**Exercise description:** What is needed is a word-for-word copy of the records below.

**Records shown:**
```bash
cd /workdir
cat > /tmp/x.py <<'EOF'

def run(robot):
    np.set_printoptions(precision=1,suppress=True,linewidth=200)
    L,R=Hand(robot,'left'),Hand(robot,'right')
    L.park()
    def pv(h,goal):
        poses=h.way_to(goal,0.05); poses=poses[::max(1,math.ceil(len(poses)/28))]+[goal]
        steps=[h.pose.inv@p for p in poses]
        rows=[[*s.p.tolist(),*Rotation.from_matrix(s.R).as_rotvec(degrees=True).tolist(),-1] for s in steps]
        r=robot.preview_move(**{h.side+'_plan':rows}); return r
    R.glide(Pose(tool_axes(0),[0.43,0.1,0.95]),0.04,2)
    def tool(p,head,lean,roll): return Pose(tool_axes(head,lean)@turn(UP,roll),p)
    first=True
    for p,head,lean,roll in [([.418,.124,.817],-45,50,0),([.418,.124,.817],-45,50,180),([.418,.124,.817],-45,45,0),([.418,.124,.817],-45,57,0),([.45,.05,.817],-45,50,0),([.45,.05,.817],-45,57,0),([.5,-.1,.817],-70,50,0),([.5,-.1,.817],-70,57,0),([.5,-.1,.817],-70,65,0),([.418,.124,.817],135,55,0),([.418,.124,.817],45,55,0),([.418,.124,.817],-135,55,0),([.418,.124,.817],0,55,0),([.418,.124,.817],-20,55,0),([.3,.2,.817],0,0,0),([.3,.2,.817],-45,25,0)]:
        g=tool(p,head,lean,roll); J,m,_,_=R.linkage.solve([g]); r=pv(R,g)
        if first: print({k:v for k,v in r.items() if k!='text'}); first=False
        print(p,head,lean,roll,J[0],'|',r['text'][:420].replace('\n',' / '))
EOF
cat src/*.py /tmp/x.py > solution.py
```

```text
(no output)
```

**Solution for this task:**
```bash
cd /workdir
cat > /tmp/x.py <<'EOF'

def run(robot):
    np.set_printoptions(precision=1,suppress=True,linewidth=200)
    L,R=Hand(robot,'left'),Hand(robot,'right')
    L.park()
    def pv(h,goal):
        poses=h.way_to(goal,0.05); poses=poses[::max(1,math.ceil(len(poses)/28))]+[goal]
        steps=[h.pose.inv@p for p in poses]
        rows=[[*s.p.tolist(),*Rotation.from_matrix(s.R).as_rotvec(degrees=True).tolist(),-1] for s in steps]
        r=robot.preview_move(**{h.side+'_plan':rows}); return r
    R.glide(Pose(tool_axes(0),[0.43,0.1,0.95]),0.04,2)
    def tool(p,head,lean,roll): return Pose(tool_axes(head,lean)@turn(UP,roll),p)
    first=True
    for p,head,lean,roll in [([.418,.124,.817],-45,50,0),([.418,.124,.817],-45,50,180),([.418,.124,.817],-45,45,0),([.418,.124,.817],-45,57,0),([.45,.05,.817],-45,50,0),([.45,.05,.817],-45,57,0),([.5,-.1,.817],-70,50,0),([.5,-.1,.817],-70,57,0),([.5,-.1,.817],-70,65,0),([.418,.124,.817],135,55,0),([.418,.124,.817],45,55,0),([.418,.124,.817],-135,55,0),([.418,.124,.817],0,55,0),([.418,.124,.817],-20,55,0),([.3,.2,.817],0,0,0),([.3,.2,.817],-45,25,0)]:
        g=tool(p,head,lean,roll); J,m,_,_=R.linkage.solve([g]); r=pv(R,g)
        if first: print({k:v for k,v in r.items() if k!='text'}); first=False
        print(p,head,lean,roll,J[0],'|',r['text'][:420].replace('\n',' / '))
EOF
cat src/*.py /tmp/x.py > solution.py
```

```text
(no output)
```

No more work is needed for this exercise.